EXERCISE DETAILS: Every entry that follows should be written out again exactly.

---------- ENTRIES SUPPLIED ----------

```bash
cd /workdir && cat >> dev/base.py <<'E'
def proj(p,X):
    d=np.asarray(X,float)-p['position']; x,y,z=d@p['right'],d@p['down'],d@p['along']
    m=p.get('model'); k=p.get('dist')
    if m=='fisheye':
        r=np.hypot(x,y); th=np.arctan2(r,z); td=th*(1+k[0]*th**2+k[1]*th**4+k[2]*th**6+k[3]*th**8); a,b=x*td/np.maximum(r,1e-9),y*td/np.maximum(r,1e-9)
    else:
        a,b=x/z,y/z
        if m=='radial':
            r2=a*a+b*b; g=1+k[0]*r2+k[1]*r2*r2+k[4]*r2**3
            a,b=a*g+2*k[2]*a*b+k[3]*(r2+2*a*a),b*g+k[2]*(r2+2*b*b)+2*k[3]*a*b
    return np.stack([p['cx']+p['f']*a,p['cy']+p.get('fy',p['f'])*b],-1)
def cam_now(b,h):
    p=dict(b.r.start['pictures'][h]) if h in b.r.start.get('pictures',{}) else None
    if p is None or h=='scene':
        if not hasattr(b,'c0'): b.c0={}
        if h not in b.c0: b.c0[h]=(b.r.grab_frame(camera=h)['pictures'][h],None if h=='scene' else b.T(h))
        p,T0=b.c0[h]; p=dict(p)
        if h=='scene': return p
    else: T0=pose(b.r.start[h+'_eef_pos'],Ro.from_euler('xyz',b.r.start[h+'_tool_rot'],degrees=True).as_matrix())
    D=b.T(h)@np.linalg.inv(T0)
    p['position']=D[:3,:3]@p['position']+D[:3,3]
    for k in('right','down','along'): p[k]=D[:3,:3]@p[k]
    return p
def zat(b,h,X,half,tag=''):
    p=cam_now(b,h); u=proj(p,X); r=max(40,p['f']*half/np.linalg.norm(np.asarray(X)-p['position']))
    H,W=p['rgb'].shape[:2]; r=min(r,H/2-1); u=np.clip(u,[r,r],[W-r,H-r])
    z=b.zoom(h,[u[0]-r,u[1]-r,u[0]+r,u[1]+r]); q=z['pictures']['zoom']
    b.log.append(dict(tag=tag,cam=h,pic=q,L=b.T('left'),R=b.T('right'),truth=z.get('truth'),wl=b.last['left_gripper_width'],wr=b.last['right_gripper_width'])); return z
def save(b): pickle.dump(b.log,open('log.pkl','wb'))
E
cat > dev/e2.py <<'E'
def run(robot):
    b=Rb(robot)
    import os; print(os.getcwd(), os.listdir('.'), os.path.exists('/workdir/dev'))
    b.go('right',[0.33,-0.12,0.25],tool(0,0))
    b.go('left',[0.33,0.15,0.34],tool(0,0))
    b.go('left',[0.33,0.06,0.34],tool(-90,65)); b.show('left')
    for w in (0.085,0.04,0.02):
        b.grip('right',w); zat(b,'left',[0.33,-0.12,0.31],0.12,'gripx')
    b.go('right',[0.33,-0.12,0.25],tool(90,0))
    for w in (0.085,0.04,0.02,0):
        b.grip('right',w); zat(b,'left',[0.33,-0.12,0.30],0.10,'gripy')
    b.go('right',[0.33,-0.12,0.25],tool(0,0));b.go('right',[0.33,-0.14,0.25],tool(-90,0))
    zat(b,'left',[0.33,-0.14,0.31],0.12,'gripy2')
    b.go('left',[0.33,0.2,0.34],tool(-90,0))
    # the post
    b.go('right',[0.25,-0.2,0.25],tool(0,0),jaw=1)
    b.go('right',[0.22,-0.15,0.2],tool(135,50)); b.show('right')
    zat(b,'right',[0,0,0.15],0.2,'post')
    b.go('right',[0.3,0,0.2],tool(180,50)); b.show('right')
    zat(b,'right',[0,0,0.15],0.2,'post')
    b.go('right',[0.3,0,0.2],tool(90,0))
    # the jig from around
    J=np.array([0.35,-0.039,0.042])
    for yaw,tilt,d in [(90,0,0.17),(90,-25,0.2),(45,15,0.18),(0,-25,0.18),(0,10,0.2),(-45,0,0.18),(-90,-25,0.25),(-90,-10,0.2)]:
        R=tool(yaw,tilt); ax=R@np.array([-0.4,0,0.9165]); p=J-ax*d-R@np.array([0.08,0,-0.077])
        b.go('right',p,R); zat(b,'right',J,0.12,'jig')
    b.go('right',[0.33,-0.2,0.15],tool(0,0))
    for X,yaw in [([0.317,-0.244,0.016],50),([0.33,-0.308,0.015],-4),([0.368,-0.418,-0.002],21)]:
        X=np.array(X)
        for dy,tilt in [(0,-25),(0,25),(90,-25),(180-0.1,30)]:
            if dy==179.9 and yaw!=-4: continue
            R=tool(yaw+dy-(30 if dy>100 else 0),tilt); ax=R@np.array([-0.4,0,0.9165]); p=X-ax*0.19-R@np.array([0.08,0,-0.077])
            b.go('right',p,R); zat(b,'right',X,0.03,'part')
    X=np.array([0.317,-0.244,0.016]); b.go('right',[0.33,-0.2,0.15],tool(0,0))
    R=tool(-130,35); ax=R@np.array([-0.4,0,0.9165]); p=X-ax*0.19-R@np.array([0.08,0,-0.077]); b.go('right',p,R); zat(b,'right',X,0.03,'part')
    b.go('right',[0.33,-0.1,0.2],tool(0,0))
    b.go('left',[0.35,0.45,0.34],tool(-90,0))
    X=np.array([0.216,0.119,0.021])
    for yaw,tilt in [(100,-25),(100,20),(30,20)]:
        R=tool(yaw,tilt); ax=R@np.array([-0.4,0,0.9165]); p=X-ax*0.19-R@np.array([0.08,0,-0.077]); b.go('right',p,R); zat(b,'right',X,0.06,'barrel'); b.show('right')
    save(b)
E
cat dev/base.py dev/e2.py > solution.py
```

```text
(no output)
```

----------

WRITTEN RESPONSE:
```bash
cd /workdir && cat >> dev/base.py <<'E'
def proj(p,X):
    d=np.asarray(X,float)-p['position']; x,y,z=d@p['right'],d@p['down'],d@p['along']
    m=p.get('model'); k=p.get('dist')
    if m=='fisheye':
        r=np.hypot(x,y); th=np.arctan2(r,z); td=th*(1+k[0]*th**2+k[1]*th**4+k[2]*th**6+k[3]*th**8); a,b=x*td/np.maximum(r,1e-9),y*td/np.maximum(r,1e-9)
    else:
        a,b=x/z,y/z
        if m=='radial':
            r2=a*a+b*b; g=1+k[0]*r2+k[1]*r2*r2+k[4]*r2**3
            a,b=a*g+2*k[2]*a*b+k[3]*(r2+2*a*a),b*g+k[2]*(r2+2*b*b)+2*k[3]*a*b
    return np.stack([p['cx']+p['f']*a,p['cy']+p.get('fy',p['f'])*b],-1)
def cam_now(b,h):
    p=dict(b.r.start['pictures'][h]) if h in b.r.start.get('pictures',{}) else None
    if p is None or h=='scene':
        if not hasattr(b,'c0'): b.c0={}
        if h not in b.c0: b.c0[h]=(b.r.grab_frame(camera=h)['pictures'][h],None if h=='scene' else b.T(h))
        p,T0=b.c0[h]; p=dict(p)
        if h=='scene': return p
    else: T0=pose(b.r.start[h+'_eef_pos'],Ro.from_euler('xyz',b.r.start[h+'_tool_rot'],degrees=True).as_matrix())
    D=b.T(h)@np.linalg.inv(T0)
    p['position']=D[:3,:3]@p['position']+D[:3,3]
    for k in('right','down','along'): p[k]=D[:3,:3]@p[k]
    return p
def zat(b,h,X,half,tag=''):
    p=cam_now(b,h); u=proj(p,X); r=max(40,p['f']*half/np.linalg.norm(np.asarray(X)-p['position']))
    H,W=p['rgb'].shape[:2]; r=min(r,H/2-1); u=np.clip(u,[r,r],[W-r,H-r])
    z=b.zoom(h,[u[0]-r,u[1]-r,u[0]+r,u[1]+r]); q=z['pictures']['zoom']
    b.log.append(dict(tag=tag,cam=h,pic=q,L=b.T('left'),R=b.T('right'),truth=z.get('truth'),wl=b.last['left_gripper_width'],wr=b.last['right_gripper_width'])); return z
def save(b): pickle.dump(b.log,open('log.pkl','wb'))
E
cat > dev/e2.py <<'E'
def run(robot):
    b=Rb(robot)
    import os; print(os.getcwd(), os.listdir('.'), os.path.exists('/workdir/dev'))
    b.go('right',[0.33,-0.12,0.25],tool(0,0))
    b.go('left',[0.33,0.15,0.34],tool(0,0))
    b.go('left',[0.33,0.06,0.34],tool(-90,65)); b.show('left')
    for w in (0.085,0.04,0.02):
        b.grip('right',w); zat(b,'left',[0.33,-0.12,0.31],0.12,'gripx')
    b.go('right',[0.33,-0.12,0.25],tool(90,0))
    for w in (0.085,0.04,0.02,0):
        b.grip('right',w); zat(b,'left',[0.33,-0.12,0.30],0.10,'gripy')
    b.go('right',[0.33,-0.12,0.25],tool(0,0));b.go('right',[0.33,-0.14,0.25],tool(-90,0))
    zat(b,'left',[0.33,-0.14,0.31],0.12,'gripy2')
    b.go('left',[0.33,0.2,0.34],tool(-90,0))
    # the post
    b.go('right',[0.25,-0.2,0.25],tool(0,0),jaw=1)
    b.go('right',[0.22,-0.15,0.2],tool(135,50)); b.show('right')
    zat(b,'right',[0,0,0.15],0.2,'post')
    b.go('right',[0.3,0,0.2],tool(180,50)); b.show('right')
    zat(b,'right',[0,0,0.15],0.2,'post')
    b.go('right',[0.3,0,0.2],tool(90,0))
    # the jig from around
    J=np.array([0.35,-0.039,0.042])
    for yaw,tilt,d in [(90,0,0.17),(90,-25,0.2),(45,15,0.18),(0,-25,0.18),(0,10,0.2),(-45,0,0.18),(-90,-25,0.25),(-90,-10,0.2)]:
        R=tool(yaw,tilt); ax=R@np.array([-0.4,0,0.9165]); p=J-ax*d-R@np.array([0.08,0,-0.077])
        b.go('right',p,R); zat(b,'right',J,0.12,'jig')
    b.go('right',[0.33,-0.2,0.15],tool(0,0))
    for X,yaw in [([0.317,-0.244,0.016],50),([0.33,-0.308,0.015],-4),([0.368,-0.418,-0.002],21)]:
        X=np.array(X)
        for dy,tilt in [(0,-25),(0,25),(90,-25),(180-0.1,30)]:
            if dy==179.9 and yaw!=-4: continue
            R=tool(yaw+dy-(30 if dy>100 else 0),tilt); ax=R@np.array([-0.4,0,0.9165]); p=X-ax*0.19-R@np.array([0.08,0,-0.077])
            b.go('right',p,R); zat(b,'right',X,0.03,'part')
    X=np.array([0.317,-0.244,0.016]); b.go('right',[0.33,-0.2,0.15],tool(0,0))
    R=tool(-130,35); ax=R@np.array([-0.4,0,0.9165]); p=X-ax*0.19-R@np.array([0.08,0,-0.077]); b.go('right',p,R); zat(b,'right',X,0.03,'part')
    b.go('right',[0.33,-0.1,0.2],tool(0,0))
    b.go('left',[0.35,0.45,0.34],tool(-90,0))
    X=np.array([0.216,0.119,0.021])
    for yaw,tilt in [(100,-25),(100,20),(30,20)]:
        R=tool(yaw,tilt); ax=R@np.array([-0.4,0,0.9165]); p=X-ax*0.19-R@np.array([0.08,0,-0.077]); b.go('right',p,R); zat(b,'right',X,0.06,'barrel'); b.show('right')
    save(b)
E
cat dev/base.py dev/e2.py > solution.py
```

```text
(no output)
```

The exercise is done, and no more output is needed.